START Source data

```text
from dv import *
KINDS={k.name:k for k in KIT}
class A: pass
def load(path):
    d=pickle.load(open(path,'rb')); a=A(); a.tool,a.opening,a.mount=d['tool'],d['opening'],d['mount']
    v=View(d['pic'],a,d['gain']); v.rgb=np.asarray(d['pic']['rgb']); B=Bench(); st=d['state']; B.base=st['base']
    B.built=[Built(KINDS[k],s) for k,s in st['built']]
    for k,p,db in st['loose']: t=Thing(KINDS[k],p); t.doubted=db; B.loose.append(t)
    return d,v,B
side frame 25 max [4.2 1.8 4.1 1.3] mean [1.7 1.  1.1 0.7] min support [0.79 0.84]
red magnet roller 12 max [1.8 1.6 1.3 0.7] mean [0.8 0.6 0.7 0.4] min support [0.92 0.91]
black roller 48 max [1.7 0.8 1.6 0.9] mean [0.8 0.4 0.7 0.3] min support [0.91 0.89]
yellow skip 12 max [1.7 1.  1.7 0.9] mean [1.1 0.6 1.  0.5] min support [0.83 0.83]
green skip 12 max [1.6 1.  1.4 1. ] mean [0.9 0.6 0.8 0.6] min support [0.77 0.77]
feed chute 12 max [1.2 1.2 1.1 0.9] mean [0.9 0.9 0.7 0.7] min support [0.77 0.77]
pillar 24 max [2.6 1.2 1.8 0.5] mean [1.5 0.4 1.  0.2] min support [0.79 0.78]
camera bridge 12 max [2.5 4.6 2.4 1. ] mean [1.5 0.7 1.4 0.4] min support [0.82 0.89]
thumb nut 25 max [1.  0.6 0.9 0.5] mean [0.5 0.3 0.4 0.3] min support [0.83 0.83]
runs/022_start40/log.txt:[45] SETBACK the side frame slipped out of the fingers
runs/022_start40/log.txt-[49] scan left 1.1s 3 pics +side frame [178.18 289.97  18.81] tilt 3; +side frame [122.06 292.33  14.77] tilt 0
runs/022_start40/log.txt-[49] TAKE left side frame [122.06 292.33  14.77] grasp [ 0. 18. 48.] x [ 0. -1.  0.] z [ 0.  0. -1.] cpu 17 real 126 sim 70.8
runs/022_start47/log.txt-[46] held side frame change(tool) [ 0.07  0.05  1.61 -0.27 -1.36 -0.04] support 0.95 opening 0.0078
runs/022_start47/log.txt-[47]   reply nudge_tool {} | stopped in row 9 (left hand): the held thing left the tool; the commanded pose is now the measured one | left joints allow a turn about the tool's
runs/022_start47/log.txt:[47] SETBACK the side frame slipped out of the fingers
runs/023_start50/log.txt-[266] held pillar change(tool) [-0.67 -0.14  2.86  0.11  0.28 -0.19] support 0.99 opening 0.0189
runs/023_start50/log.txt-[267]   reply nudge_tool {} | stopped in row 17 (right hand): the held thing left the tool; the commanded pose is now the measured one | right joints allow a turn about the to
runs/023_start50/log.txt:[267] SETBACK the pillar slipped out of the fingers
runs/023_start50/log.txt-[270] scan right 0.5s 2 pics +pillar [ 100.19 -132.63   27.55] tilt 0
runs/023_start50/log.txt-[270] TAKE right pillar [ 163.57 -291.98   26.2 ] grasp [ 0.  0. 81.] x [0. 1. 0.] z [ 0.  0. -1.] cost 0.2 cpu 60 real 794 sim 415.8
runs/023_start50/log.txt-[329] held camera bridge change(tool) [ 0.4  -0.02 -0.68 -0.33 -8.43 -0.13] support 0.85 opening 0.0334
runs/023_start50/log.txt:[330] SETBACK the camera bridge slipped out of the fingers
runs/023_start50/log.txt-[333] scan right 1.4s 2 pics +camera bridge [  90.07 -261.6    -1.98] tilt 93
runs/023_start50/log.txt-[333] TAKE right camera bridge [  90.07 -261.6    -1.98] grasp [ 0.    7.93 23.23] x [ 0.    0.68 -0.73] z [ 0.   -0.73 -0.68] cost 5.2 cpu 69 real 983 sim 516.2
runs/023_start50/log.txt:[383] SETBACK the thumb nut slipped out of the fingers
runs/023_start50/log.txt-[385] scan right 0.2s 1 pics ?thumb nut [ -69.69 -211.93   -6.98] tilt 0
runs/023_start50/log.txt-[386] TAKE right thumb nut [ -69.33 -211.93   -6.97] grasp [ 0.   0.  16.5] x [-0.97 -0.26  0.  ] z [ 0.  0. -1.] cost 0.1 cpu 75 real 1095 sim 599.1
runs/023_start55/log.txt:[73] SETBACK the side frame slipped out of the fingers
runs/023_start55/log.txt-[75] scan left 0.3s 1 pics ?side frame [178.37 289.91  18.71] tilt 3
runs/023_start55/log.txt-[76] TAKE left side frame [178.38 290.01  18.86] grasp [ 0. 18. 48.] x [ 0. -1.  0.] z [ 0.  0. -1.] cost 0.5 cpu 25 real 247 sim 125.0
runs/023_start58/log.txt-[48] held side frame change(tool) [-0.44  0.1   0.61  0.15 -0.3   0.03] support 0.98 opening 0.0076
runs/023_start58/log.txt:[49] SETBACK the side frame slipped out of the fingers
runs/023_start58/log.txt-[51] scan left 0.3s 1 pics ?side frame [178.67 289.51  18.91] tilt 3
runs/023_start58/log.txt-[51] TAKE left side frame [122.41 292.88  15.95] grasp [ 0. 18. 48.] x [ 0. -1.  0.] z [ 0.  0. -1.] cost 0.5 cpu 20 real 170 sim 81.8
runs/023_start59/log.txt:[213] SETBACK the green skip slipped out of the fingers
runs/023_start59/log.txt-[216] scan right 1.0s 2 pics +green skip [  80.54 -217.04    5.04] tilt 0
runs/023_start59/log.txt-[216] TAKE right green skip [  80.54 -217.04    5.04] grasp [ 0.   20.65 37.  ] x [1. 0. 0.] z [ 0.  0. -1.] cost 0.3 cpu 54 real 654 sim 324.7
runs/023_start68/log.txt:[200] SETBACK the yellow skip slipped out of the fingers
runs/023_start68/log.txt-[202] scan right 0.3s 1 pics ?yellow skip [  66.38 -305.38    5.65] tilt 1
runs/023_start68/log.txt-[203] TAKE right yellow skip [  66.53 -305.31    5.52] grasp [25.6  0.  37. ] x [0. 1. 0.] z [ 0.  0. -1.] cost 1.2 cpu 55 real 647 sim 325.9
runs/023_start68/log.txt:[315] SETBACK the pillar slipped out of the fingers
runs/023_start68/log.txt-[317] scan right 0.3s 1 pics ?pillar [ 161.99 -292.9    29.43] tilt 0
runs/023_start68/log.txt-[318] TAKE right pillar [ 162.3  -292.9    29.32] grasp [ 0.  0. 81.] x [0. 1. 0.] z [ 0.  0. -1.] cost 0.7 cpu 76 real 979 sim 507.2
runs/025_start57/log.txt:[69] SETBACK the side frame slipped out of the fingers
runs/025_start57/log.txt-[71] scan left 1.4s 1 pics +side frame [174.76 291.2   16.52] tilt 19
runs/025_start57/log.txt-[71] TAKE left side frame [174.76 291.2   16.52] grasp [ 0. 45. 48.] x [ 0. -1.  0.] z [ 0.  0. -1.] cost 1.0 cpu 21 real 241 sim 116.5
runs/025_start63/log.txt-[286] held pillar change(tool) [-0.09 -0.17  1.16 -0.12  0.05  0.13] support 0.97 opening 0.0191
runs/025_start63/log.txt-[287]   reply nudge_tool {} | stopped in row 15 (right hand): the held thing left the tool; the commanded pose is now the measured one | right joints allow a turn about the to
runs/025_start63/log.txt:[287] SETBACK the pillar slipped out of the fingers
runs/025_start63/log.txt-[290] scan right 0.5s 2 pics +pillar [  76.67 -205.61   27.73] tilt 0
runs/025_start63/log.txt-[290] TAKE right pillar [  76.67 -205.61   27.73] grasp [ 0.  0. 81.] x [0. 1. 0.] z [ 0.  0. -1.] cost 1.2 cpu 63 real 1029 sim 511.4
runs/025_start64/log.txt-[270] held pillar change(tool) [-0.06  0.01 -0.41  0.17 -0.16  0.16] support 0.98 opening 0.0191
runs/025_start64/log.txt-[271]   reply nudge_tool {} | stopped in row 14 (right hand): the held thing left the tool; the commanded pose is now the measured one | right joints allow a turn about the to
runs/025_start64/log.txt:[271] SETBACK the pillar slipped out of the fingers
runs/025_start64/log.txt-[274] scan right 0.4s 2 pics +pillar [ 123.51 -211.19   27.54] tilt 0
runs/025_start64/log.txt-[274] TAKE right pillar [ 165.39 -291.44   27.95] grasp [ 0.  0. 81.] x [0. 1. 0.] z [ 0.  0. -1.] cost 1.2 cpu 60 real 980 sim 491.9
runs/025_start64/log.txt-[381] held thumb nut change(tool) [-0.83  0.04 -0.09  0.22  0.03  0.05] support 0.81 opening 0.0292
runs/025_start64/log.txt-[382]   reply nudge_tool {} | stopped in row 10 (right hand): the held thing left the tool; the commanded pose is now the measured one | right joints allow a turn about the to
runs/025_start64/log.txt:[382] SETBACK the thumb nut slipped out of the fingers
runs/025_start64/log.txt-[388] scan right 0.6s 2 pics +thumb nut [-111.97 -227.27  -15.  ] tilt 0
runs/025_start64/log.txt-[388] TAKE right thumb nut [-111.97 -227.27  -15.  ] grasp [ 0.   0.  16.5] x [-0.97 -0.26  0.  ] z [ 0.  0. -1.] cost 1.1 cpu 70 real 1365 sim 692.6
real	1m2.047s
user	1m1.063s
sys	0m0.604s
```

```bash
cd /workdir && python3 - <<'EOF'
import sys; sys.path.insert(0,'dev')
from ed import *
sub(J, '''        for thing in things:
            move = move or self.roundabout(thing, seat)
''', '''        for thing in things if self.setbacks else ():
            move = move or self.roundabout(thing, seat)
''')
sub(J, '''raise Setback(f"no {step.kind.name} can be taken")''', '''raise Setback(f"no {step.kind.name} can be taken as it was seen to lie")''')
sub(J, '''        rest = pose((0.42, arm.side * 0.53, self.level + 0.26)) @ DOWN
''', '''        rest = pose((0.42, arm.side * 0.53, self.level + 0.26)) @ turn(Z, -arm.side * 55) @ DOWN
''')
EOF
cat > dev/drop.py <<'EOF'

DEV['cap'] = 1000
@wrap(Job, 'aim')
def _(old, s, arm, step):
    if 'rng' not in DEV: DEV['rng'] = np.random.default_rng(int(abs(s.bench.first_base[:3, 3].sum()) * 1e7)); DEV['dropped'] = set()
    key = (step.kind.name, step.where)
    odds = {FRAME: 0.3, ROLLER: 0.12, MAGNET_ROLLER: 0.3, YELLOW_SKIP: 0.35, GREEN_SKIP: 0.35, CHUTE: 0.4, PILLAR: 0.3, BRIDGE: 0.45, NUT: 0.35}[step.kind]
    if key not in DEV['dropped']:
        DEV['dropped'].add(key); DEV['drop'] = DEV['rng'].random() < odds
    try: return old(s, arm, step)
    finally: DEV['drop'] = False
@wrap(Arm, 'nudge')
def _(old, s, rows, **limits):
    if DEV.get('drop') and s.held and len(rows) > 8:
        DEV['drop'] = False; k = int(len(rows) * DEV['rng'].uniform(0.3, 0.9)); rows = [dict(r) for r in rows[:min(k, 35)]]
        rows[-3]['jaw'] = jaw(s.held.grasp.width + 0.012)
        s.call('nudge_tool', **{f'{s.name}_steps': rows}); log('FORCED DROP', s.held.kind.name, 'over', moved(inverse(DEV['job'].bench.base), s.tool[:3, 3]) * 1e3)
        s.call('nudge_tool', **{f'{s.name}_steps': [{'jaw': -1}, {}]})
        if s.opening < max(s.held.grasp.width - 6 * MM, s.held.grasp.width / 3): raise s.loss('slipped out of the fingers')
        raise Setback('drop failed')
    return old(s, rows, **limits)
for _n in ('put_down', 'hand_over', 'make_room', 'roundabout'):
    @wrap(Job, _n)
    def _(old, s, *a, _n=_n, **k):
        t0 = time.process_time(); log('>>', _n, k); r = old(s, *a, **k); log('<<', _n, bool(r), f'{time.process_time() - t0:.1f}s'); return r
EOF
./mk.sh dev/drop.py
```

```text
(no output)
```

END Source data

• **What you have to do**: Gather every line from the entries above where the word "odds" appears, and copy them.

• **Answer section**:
    odds = {FRAME: 0.3, ROLLER: 0.12, MAGNET_ROLLER: 0.3, YELLOW_SKIP: 0.35, GREEN_SKIP: 0.35, CHUTE: 0.4, PILLAR: 0.3, BRIDGE: 0.45, NUT: 0.35}[step.kind]
        DEV['dropped'].add(key); DEV['drop'] = DEV['rng'].random() < odds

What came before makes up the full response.